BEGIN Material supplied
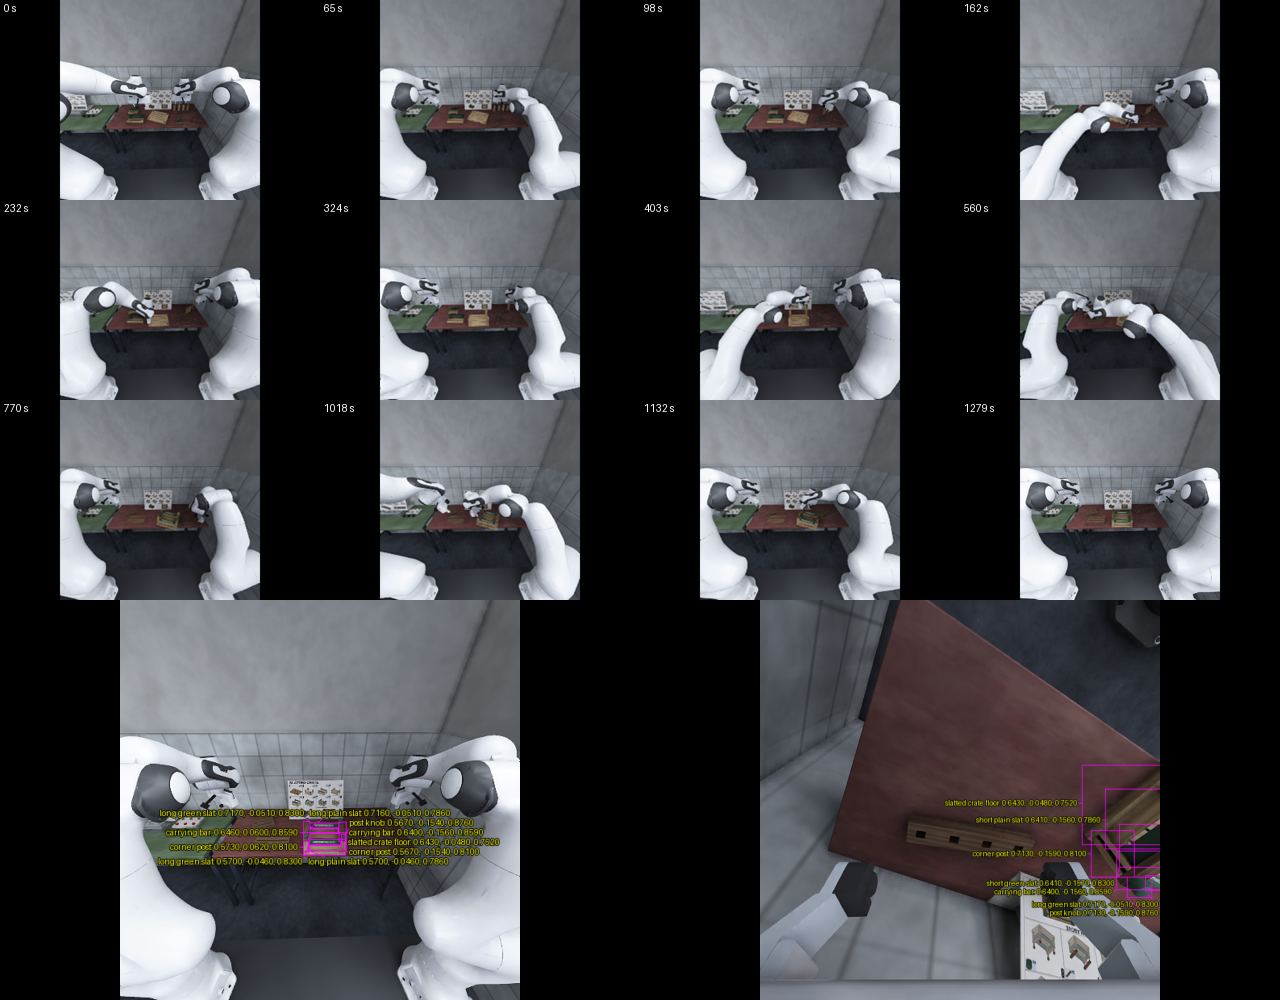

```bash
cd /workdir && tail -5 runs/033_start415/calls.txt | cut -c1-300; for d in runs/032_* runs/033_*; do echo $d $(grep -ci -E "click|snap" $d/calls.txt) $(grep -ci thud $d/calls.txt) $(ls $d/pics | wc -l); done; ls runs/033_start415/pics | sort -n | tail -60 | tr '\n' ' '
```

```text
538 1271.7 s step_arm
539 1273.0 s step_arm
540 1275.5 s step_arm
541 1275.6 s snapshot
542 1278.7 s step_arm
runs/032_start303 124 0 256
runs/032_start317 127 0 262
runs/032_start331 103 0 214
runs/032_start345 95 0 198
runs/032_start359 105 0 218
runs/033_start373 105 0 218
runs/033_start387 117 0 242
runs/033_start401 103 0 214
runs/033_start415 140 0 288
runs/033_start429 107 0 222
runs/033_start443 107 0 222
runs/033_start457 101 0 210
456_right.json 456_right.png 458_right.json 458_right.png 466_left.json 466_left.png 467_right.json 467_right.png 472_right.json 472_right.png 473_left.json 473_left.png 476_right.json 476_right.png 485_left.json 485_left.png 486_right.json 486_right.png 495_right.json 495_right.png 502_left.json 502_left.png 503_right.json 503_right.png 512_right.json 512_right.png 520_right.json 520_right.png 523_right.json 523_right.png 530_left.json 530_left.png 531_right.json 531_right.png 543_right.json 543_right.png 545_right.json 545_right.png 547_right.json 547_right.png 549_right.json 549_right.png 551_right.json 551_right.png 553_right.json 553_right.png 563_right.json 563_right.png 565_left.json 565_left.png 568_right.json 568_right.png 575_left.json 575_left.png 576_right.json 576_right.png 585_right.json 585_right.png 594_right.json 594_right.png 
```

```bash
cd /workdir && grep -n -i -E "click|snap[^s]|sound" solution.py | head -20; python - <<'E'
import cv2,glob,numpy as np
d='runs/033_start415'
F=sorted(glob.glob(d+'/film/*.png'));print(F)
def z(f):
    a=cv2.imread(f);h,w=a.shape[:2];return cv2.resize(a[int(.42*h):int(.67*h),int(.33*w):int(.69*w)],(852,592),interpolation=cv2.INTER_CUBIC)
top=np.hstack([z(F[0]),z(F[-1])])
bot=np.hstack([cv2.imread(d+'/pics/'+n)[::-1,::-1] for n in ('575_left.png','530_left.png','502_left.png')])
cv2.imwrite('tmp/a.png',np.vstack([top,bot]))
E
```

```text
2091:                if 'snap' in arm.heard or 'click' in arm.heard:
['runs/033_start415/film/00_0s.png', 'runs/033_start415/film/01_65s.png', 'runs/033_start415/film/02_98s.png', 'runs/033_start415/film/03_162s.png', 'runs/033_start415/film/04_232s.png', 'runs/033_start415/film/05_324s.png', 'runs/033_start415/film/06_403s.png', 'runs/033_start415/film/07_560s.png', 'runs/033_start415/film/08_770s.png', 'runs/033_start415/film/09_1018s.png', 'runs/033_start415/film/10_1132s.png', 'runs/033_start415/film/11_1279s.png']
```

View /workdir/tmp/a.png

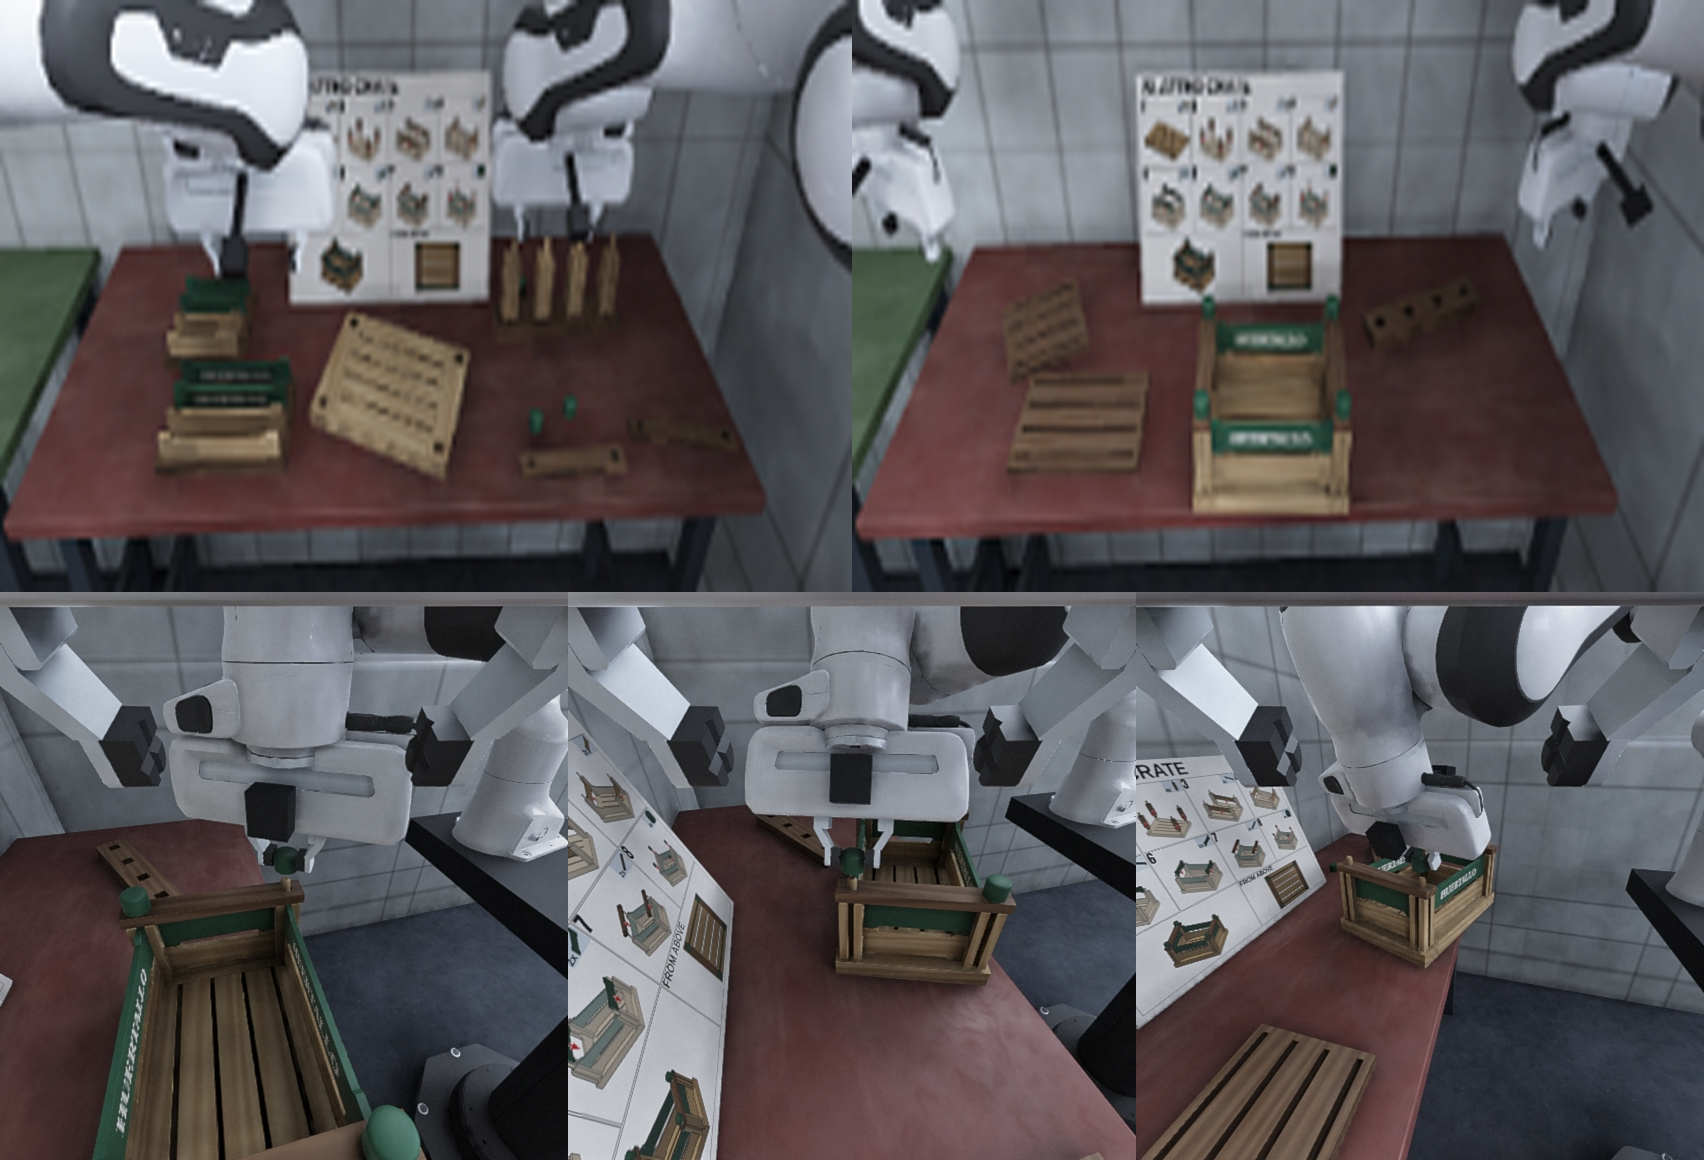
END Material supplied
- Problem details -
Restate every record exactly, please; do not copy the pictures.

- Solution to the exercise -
```bash
cd /workdir && tail -5 runs/033_start415/calls.txt | cut -c1-300; for d in runs/032_* runs/033_*; do echo $d $(grep -ci -E "click|snap" $d/calls.txt) $(grep -ci thud $d/calls.txt) $(ls $d/pics | wc -l); done; ls runs/033_start415/pics | sort -n | tail -60 | tr '\n' ' '
```

```text
538 1271.7 s step_arm
539 1273.0 s step_arm
540 1275.5 s step_arm
541 1275.6 s snapshot
542 1278.7 s step_arm
runs/032_start303 124 0 256
runs/032_start317 127 0 262
runs/032_start331 103 0 214
runs/032_start345 95 0 198
runs/032_start359 105 0 218
runs/033_start373 105 0 218
runs/033_start387 117 0 242
runs/033_start401 103 0 214
runs/033_start415 140 0 288
runs/033_start429 107 0 222
runs/033_start443 107 0 222
runs/033_start457 101 0 210
456_right.json 456_right.png 458_right.json 458_right.png 466_left.json 466_left.png 467_right.json 467_right.png 472_right.json 472_right.png 473_left.json 473_left.png 476_right.json 476_right.png 485_left.json 485_left.png 486_right.json 486_right.png 495_right.json 495_right.png 502_left.json 502_left.png 503_right.json 503_right.png 512_right.json 512_right.png 520_right.json 520_right.png 523_right.json 523_right.png 530_left.json 530_left.png 531_right.json 531_right.png 543_right.json 543_right.png 545_right.json 545_right.png 547_right.json 547_right.png 549_right.json 549_right.png 551_right.json 551_right.png 553_right.json 553_right.png 563_right.json 563_right.png 565_left.json 565_left.png 568_right.json 568_right.png 575_left.json 575_left.png 576_right.json 576_right.png 585_right.json 585_right.png 594_right.json 594_right.png 
```

```bash
cd /workdir && grep -n -i -E "click|snap[^s]|sound" solution.py | head -20; python - <<'E'
import cv2,glob,numpy as np
d='runs/033_start415'
F=sorted(glob.glob(d+'/film/*.png'));print(F)
def z(f):
    a=cv2.imread(f);h,w=a.shape[:2];return cv2.resize(a[int(.42*h):int(.67*h),int(.33*w):int(.69*w)],(852,592),interpolation=cv2.INTER_CUBIC)
top=np.hstack([z(F[0]),z(F[-1])])
bot=np.hstack([cv2.imread(d+'/pics/'+n)[::-1,::-1] for n in ('575_left.png','530_left.png','502_left.png')])
cv2.imwrite('tmp/a.png',np.vstack([top,bot]))
E
```

```text
2091:                if 'snap' in arm.heard or 'click' in arm.heard:
['runs/033_start415/film/00_0s.png', 'runs/033_start415/film/01_65s.png', 'runs/033_start415/film/02_98s.png', 'runs/033_start415/film/03_162s.png', 'runs/033_start415/film/04_232s.png', 'runs/033_start415/film/05_324s.png', 'runs/033_start415/film/06_403s.png', 'runs/033_start415/film/07_560s.png', 'runs/033_start415/film/08_770s.png', 'runs/033_start415/film/09_1018s.png', 'runs/033_start415/film/10_1132s.png', 'runs/033_start415/film/11_1279s.png']
```

View /workdir/tmp/a.png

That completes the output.